The title of Michael Lewis’ “The Big Short: Inside the Doomsday Machine”, immediately sets the precedent for the non-fiction novel. The term doomsday machine implies a hyper scientific mechanism with the sole objective of effectively destroying the world. Nonetheless, Lewis’ narrative exposes a far more sinister doomsday machine. An “end of the world” machine denotes definitiveness; however, the machine that caused the stock market crash had detonated several times before, most recently in the 1980s. “The Big Short” chronicles the toxic interworking of Wall Street that led to the financial crisis in 2008.


The Wall Street doomsday machine operates in the darkest trenches of greed where intelligent – and heedless, men foresee the imminent fate of the United States stock market but are too paralyzed with fear to speak; here the unlikely heroes of Lewis’ book seized success. These intellectual opportunists understood the inherent risks and implications of subprime mortgages and efficaciously bet against the machine with the ultimate goal of success based on the failure of the market.


The countdown to detonation began when lenders began to make loans to individuals with low creditworthiness or little documentation – subprime mortgages. The subprime mortgage market was generating half a trillion dollars’ worth of new loans per year. Wall Street exacerbated the situation by turning subprime mortgages into toxic financial products through laundering and reselling. This action of highly leveraged trade derivatives continued to grow as the quality of the primary loans became doubtful. Wall Street churned these financial products as far as possible even after it became increasingly apparent that the housing bubble in the United States was going to burst.

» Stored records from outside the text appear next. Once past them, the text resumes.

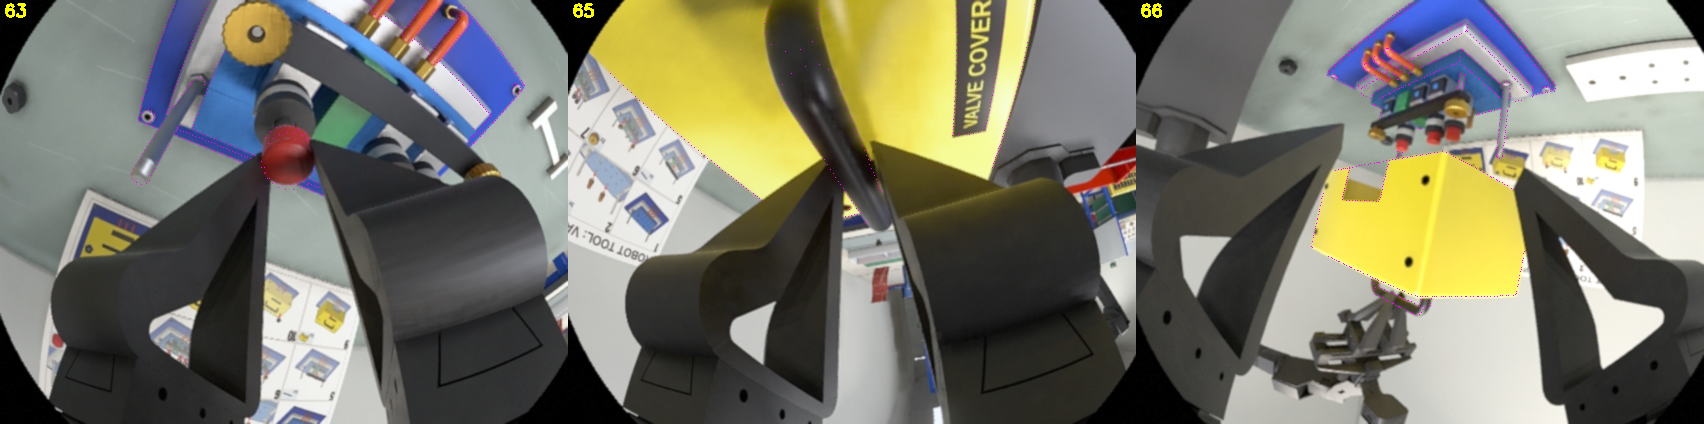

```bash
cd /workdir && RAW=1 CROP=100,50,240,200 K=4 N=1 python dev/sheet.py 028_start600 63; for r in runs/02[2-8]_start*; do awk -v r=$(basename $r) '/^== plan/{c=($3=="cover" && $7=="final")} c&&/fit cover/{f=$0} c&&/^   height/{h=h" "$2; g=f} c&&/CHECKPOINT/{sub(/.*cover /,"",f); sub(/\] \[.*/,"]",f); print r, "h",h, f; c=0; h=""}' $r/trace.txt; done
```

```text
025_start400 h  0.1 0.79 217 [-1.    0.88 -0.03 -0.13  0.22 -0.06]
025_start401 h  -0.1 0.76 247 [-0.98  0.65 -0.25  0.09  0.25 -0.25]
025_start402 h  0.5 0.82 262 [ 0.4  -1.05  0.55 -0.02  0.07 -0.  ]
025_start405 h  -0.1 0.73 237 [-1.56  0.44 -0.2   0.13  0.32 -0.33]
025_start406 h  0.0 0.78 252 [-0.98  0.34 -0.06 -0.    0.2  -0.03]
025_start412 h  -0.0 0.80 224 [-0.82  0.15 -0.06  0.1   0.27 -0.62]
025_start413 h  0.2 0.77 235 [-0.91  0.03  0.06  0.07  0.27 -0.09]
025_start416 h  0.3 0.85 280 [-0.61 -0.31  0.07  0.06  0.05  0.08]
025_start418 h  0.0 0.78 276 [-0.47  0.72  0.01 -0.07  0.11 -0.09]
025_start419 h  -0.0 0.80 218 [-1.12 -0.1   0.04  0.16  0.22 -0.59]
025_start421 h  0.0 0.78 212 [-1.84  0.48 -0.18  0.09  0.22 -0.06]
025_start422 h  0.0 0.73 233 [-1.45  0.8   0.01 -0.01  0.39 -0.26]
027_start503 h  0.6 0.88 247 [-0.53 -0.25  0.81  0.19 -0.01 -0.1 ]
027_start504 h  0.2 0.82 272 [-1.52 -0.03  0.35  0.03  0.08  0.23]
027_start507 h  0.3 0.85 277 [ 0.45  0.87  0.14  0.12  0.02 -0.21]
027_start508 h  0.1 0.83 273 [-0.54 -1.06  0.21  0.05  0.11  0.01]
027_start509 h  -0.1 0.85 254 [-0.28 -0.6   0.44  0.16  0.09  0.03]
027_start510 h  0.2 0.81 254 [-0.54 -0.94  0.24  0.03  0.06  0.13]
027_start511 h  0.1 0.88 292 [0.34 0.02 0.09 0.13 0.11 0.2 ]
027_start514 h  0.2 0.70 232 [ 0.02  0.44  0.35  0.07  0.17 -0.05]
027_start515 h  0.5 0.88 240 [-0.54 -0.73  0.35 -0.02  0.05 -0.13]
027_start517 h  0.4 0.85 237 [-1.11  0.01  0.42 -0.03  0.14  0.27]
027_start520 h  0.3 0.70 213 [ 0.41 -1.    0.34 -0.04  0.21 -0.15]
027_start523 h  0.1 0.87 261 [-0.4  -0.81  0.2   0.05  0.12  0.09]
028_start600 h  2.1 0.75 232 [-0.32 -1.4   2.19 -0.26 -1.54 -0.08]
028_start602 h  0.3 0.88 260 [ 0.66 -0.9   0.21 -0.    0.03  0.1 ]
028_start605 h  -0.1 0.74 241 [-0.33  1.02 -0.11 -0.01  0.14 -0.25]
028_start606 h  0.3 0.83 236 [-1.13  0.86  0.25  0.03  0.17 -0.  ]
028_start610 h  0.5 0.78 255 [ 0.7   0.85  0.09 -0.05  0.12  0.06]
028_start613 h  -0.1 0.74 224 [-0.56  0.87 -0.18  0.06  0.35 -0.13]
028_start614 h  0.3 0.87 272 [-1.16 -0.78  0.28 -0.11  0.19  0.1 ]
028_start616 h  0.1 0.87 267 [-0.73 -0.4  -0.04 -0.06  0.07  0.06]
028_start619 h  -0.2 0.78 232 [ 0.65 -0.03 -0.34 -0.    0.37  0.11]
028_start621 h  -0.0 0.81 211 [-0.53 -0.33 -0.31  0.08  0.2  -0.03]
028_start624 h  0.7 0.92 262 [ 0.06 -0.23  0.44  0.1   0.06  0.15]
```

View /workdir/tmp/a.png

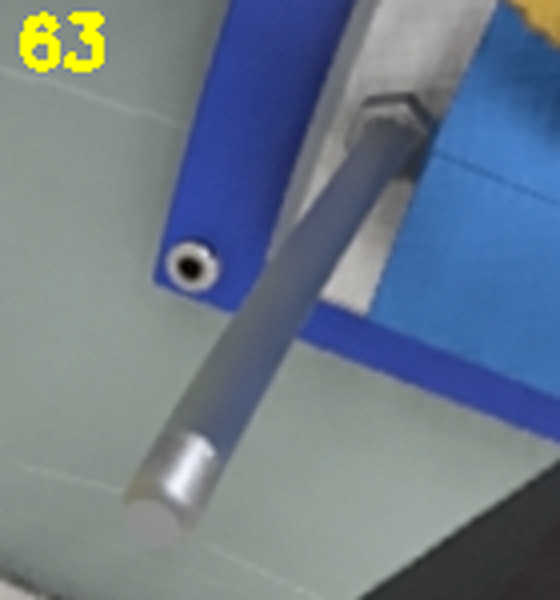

Steve Eisman was the first character introduced by Lewis. Early in his career, Eisman realized that there was no conceivable way to audit giant Wall Street firms, which explains the phenomenon of the unchecked over-production of volatile financial products. With the help of Vincent Daniel, Eisman discovered that an entire industry existed to essentially cheat the unassuming, which infuriated Eisman, so, be began his quest to destroy the consumer finance industry.


The borrowers that Eisman empathized with were destined to default with no way to pay their debts. Thus, when Gregg Lippmann came to Eisman’s office and pitched his “Shorting Home Equity Mezzanine Tranches” presentation, it was the perfect opportunity for Eisman to work against the system. Eisman realized he could make a fortune by buying credit default swaps in the worst pieces of subprime mortgage bonds, as long as the rate of increase for home prices slowed and enabled the vast majority of Americans to default on their home loans.


Michael Burry, a doctor turned money manager was the next protagonist introduced to readers. Burry’s exploration into the financial market began with blogging. He learned every aspect about how money was borrowed in the United States. Burry was trying to determine how to short subprime mortgage bonds. He soon realized he could purchase credit default swaps on subprime mortgages because lending standards had declined so alarmingly. Using money from a settlement that his family received when his father died after misdiagnosis, Burry began a fund named Scion Capital, with a call out to investors with a minimum net worth of fifteen million dollars.


The last of Lewis’ central characters are Jamie Mai and Charlie Ledley, who begin a “garage band hedge fund” − housed in a shed in the back of a house − with a Schwab account containing one hundred and ten thousand dollars. By using cheap options to buy or sell to bet against anything with a price that was poised for dramatic change, Mai and Ledley brought themselves and their fund to Upper Manhattan, New York. Burry’s practice of purchasing credit default swaps in the subprime reached Mai and Ledley, who were both eager to bet against a new, but parallel system.


Steve Eisman, Michael Burry, Jamie Mai and Charlie Ledley were all very different, but they shared similarities that enabled their success. The most important mutual quality was dedication to self-education. They were college educated figures but the learning they did, which is directly attributed to their success, was done outside of the academic realm. Eisman for example, divulged himself into credit analysis on mortgages in order to fully understand the trends of borrowing market. Burry concurrently juggled medical residency, and a thorough blog on investing. He used all of his free time in his schedule to read books, articles and financial fillings.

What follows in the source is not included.